Дальше началось нечто несусветное. На правах его домашней сиделки я заявил, что он уйдет из квартиры только через мой труп. Автономов пообещал, что так оно и будет: он сделает из меня высококачественного покойника, если я встану на его дороге. Я не испугался этих угроз и загородил ему выход из кухни. Он с легкостью отшвырнул меня в сторону — больной называется! Он метнулся в гостиную, а я за ним, где попытался отнять у него одежду. Тщетно! Тогда я сделал попытку спрятать в мусорном ведре две пары его туфель, но он меня настиг и вырвал из рук свою обувку. Оделся он быстро, как солдат при сигнале «тревога». Я увидел, что на трельяже лежит в открытую пачка крупных купюр, и ловко смахнул их себе в карман, чтобы лишить его средств на дорогу. Он, уже одетый, уже готовый к выходу, заметался в поисках денег, пока не сообразил, что они у меня, и, закрутив мне руку за спину, вывернул мои карманы со словами: «Ворюга! Домушник!». Больше я ничего не мог сделать, чтобы удержать его, разве что устроить пожар в квартире…
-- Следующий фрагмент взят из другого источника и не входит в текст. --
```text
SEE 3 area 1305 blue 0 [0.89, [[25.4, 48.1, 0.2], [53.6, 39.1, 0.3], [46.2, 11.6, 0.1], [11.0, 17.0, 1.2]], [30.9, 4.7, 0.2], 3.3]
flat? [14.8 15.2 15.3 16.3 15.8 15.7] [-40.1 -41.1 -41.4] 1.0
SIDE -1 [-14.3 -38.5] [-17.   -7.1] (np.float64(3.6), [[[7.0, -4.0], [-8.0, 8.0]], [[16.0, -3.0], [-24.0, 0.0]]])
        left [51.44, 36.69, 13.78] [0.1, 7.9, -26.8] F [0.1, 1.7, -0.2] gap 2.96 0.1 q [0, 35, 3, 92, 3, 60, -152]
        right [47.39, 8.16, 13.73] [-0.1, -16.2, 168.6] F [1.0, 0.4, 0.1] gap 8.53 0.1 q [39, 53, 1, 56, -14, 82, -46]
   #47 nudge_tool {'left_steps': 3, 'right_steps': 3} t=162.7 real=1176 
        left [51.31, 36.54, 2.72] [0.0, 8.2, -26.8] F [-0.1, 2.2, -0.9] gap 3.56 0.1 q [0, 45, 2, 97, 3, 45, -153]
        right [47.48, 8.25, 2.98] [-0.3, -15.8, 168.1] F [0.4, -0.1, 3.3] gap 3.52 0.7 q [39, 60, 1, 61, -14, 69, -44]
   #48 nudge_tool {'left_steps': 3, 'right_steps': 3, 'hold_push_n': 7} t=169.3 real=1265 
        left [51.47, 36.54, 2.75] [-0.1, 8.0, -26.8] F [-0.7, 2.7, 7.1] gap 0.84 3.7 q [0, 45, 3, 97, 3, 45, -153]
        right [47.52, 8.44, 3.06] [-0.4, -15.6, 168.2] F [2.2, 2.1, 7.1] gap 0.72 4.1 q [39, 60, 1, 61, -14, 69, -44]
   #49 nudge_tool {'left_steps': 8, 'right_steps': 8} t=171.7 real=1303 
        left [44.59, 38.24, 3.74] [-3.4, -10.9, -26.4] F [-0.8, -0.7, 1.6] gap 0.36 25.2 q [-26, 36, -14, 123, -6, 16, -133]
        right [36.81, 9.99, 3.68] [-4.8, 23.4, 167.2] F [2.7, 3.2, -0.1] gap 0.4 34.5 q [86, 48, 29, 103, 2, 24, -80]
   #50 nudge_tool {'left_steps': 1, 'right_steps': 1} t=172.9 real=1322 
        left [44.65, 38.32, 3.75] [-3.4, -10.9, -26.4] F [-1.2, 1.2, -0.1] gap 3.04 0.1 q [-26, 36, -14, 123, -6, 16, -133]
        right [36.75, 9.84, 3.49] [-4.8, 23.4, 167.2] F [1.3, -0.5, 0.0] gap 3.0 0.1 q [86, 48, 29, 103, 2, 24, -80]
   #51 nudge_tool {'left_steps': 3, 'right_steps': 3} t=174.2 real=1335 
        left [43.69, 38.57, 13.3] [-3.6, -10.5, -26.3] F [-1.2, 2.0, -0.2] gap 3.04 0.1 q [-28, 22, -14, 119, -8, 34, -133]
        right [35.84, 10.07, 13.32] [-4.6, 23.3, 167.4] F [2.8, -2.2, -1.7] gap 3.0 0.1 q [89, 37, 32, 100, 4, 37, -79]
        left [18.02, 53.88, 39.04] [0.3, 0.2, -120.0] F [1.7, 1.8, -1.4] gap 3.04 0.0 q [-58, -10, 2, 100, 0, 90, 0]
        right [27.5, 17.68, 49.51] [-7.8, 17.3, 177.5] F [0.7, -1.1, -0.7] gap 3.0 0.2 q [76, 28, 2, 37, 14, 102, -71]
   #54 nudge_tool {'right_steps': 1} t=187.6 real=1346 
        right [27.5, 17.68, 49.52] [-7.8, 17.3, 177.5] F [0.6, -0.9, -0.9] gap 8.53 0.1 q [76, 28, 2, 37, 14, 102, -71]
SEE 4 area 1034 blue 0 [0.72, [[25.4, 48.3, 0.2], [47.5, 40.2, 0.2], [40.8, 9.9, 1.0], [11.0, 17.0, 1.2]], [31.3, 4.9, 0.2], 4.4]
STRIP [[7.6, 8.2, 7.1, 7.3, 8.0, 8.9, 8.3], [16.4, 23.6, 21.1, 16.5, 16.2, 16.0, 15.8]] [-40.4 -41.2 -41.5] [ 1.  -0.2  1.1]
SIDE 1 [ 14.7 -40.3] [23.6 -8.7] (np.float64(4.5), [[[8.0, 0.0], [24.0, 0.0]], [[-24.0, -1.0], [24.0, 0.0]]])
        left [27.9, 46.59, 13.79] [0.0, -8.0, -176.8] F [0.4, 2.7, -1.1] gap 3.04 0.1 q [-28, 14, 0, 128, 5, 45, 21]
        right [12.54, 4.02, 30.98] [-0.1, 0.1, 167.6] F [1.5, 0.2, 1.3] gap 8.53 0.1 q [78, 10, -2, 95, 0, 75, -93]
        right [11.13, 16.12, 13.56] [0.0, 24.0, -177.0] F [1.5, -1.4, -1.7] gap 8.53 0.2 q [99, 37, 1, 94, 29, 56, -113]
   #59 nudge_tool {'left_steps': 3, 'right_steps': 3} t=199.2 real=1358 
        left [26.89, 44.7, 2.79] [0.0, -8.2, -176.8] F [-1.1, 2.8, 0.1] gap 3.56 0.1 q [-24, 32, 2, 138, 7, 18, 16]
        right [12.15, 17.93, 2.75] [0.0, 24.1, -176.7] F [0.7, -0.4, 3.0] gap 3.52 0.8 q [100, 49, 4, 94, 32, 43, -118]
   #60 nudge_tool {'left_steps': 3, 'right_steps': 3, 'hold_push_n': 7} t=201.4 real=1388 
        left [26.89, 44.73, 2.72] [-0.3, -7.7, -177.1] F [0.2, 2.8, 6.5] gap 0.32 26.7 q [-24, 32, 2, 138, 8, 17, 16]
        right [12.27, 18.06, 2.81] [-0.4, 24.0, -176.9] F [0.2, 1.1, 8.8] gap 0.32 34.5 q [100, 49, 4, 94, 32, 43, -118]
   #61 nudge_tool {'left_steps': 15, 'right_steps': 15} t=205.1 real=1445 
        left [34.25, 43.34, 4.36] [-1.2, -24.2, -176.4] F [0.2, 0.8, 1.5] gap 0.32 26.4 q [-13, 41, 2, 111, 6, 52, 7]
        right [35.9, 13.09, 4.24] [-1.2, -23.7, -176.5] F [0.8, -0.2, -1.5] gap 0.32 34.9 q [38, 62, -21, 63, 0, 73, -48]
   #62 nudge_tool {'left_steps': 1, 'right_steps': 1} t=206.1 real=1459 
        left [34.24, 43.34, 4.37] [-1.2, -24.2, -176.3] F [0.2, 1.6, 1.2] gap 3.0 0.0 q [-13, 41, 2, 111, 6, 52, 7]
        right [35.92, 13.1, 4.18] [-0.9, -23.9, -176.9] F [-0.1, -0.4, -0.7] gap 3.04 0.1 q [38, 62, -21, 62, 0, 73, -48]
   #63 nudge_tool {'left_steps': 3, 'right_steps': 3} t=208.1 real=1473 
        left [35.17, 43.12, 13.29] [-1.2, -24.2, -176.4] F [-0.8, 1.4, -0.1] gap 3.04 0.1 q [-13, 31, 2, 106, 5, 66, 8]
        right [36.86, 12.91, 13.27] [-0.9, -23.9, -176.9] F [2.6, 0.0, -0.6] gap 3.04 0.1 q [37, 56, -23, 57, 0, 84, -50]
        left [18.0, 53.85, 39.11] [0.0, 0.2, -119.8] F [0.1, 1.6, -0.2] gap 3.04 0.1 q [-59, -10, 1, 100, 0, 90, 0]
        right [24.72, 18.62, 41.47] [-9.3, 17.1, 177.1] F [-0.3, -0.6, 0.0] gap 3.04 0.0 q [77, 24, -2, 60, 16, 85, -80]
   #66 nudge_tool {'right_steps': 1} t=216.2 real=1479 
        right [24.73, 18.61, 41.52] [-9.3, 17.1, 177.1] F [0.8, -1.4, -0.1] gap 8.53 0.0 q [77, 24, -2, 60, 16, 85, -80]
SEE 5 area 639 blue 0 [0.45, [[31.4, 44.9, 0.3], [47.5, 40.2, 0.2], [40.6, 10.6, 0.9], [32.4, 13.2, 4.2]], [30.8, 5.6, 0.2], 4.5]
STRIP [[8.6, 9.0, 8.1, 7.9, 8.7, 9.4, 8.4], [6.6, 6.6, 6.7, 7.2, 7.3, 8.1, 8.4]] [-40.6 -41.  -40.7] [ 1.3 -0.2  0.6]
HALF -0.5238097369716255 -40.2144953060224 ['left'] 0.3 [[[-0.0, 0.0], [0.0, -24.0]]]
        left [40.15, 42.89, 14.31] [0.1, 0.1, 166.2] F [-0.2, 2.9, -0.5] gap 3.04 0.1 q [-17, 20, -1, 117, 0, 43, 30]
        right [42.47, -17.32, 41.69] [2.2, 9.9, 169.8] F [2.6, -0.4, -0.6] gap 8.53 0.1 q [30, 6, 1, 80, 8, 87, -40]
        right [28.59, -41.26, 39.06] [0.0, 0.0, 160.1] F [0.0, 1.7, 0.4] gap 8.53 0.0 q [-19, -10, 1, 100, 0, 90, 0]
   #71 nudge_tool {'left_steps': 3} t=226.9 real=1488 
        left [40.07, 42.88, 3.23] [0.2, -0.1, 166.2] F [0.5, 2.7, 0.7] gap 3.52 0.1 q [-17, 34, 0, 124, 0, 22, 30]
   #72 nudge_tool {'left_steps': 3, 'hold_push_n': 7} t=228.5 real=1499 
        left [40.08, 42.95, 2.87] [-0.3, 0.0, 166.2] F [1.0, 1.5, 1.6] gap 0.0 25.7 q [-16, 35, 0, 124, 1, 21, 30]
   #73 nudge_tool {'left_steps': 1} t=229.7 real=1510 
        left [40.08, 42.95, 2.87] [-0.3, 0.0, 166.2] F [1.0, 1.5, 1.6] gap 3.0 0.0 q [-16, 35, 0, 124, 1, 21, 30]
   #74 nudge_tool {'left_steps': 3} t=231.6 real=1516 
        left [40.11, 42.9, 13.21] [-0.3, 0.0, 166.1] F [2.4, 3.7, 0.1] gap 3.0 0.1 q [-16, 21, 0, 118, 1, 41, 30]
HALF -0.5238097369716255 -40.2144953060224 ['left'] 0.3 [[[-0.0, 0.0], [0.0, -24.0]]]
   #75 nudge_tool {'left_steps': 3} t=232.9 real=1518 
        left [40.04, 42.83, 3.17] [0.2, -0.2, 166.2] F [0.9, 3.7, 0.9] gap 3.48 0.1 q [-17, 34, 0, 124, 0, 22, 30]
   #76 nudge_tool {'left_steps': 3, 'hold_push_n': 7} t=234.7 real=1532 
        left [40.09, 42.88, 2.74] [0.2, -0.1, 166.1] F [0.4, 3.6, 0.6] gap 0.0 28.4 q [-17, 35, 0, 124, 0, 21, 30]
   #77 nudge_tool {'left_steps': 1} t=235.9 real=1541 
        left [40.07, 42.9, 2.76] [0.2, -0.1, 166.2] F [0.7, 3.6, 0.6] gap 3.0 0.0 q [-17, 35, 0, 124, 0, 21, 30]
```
— Стой, Константин! Погоди! — сдался я. — Погоди… я поеду с тобой.
— А я тебя приглашаю с собой? — горячо дыхнул он.
— А я поеду, дундук! Я тебя одного такого не пущу, народный мститель! Я не хочу потом казнить себя всю жизнь, что не поехал с тобой.
— Чего ж ты стоишь как истукан? Одевайся! — рыкнул Автономов. И мы, стало быть, согласованно вышли из квартиры, а вскоре мчались по междугородной трассе, на скоростной, конечно, иномарке, с владельцем которой Автономов сторговался за крутые деньги.
По этой дороге я, может быть, никогда больше не поеду. До конца дней своих. Этот участок автострады, выводящий к морю, угнетает и бередит сердце многочисленными памятками трагедий — могильными столбиками и крестами по обочинам… Мы тоже едва избежали гибели. Многотонный «МАЗ», доверху груженный песком с карьера, вылетев из-за поворота, каким-то чудом не протаранил нашу быстроходную жестянку, вильнув в сторону. Я облился холодным потом. Автономов крякнул. Молодой кореец за рулем выкрикнул: «Вот козел!» — но скорости не сбавил и продолжал гнать как расчетливый самоубийца.
В другое время, при иных обстоятельствах можно было бы, наверно, полюбоваться зелеными сопками и распадками, быстрыми речками, открытыми пространствами лугов. Но молчаливая угрюмость Автономова, но странность цели, к которой стремились, сводили как бы на нет живописность местности. На одном из подъемов открылось пустынное море. Оно приближалось, разрастаясь. Вскоре мы ехали по гравийной дороге вдоль берега. Автономов по-прежнему молчал, точно исполнял обет бессловесности. А может, он берег горло для предстоящего объяснения с Миленой. Зато молодой кореец, заскучав с такими нелюдимами, как мы, запустил кассету с восточной музыкой. Я воспользовался этим и наклонился к Автономову.